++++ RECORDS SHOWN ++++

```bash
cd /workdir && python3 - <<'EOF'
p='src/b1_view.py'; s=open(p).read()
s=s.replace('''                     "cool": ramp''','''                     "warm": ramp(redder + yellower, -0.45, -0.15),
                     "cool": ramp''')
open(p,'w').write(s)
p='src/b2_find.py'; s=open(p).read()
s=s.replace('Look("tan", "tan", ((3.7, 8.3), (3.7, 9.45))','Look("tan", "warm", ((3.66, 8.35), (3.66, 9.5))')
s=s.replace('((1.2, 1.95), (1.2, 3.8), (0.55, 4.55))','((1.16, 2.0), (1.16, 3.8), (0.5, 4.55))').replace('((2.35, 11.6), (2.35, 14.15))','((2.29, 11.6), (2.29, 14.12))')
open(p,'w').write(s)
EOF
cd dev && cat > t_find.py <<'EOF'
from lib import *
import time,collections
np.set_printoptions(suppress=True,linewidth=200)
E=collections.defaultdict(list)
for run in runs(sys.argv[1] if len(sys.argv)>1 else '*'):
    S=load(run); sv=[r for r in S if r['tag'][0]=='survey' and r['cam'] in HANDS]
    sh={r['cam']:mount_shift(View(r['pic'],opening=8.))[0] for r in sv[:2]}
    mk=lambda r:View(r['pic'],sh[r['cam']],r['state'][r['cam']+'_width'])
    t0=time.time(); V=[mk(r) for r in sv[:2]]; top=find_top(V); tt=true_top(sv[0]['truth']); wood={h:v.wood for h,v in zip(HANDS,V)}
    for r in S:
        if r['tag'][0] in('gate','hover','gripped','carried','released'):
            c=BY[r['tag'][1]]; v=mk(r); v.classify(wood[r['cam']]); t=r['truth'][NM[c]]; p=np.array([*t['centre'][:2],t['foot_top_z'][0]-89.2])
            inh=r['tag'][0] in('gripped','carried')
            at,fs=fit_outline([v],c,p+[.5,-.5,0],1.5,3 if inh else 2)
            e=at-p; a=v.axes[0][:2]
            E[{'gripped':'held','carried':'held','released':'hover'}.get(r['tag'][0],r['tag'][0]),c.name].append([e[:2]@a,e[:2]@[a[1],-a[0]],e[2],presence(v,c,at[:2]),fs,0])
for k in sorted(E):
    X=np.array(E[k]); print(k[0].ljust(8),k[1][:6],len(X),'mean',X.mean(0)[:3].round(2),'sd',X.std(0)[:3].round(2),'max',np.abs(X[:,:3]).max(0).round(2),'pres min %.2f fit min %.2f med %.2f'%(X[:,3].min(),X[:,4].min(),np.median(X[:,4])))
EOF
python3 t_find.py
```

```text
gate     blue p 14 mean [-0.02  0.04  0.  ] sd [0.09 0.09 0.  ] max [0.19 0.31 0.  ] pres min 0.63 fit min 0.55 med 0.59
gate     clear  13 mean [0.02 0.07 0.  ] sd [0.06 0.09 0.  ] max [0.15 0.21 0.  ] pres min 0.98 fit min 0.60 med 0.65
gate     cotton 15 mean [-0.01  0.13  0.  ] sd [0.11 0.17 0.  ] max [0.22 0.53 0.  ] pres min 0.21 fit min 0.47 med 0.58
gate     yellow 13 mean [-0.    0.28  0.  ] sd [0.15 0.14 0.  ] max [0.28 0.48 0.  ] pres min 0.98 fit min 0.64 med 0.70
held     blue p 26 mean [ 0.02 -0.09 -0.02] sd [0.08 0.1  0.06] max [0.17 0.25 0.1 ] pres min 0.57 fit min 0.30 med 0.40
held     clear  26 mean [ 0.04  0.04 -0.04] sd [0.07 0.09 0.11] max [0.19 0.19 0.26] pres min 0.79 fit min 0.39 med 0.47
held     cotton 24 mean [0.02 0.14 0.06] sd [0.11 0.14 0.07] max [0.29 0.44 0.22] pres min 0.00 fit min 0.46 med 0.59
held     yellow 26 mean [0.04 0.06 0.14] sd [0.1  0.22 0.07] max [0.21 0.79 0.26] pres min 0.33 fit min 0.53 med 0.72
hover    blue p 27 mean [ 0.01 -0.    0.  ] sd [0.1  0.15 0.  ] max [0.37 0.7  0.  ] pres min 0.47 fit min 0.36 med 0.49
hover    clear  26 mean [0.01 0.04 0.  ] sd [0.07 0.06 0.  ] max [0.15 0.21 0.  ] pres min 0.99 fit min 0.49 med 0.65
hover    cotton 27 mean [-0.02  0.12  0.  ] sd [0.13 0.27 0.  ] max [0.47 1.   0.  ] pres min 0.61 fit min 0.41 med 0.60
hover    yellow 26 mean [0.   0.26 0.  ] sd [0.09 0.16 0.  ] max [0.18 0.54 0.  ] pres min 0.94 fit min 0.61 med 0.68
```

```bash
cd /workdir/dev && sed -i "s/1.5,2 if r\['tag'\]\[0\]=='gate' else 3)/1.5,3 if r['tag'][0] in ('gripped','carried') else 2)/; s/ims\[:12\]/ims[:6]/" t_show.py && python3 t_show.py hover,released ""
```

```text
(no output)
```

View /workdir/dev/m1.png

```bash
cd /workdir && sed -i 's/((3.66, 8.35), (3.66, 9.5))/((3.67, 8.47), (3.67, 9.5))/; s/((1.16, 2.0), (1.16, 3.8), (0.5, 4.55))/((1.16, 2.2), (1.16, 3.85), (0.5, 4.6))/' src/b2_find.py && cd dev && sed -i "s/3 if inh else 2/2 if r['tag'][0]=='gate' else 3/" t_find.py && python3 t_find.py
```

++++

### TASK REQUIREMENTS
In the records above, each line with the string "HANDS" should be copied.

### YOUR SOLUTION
    S=load(run); sv=[r for r in S if r['tag'][0]=='survey' and r['cam'] in HANDS]
    t0=time.time(); V=[mk(r) for r in sv[:2]]; top=find_top(V); tt=true_top(sv[0]['truth']); wood={h:v.wood for h,v in zip(HANDS,V)}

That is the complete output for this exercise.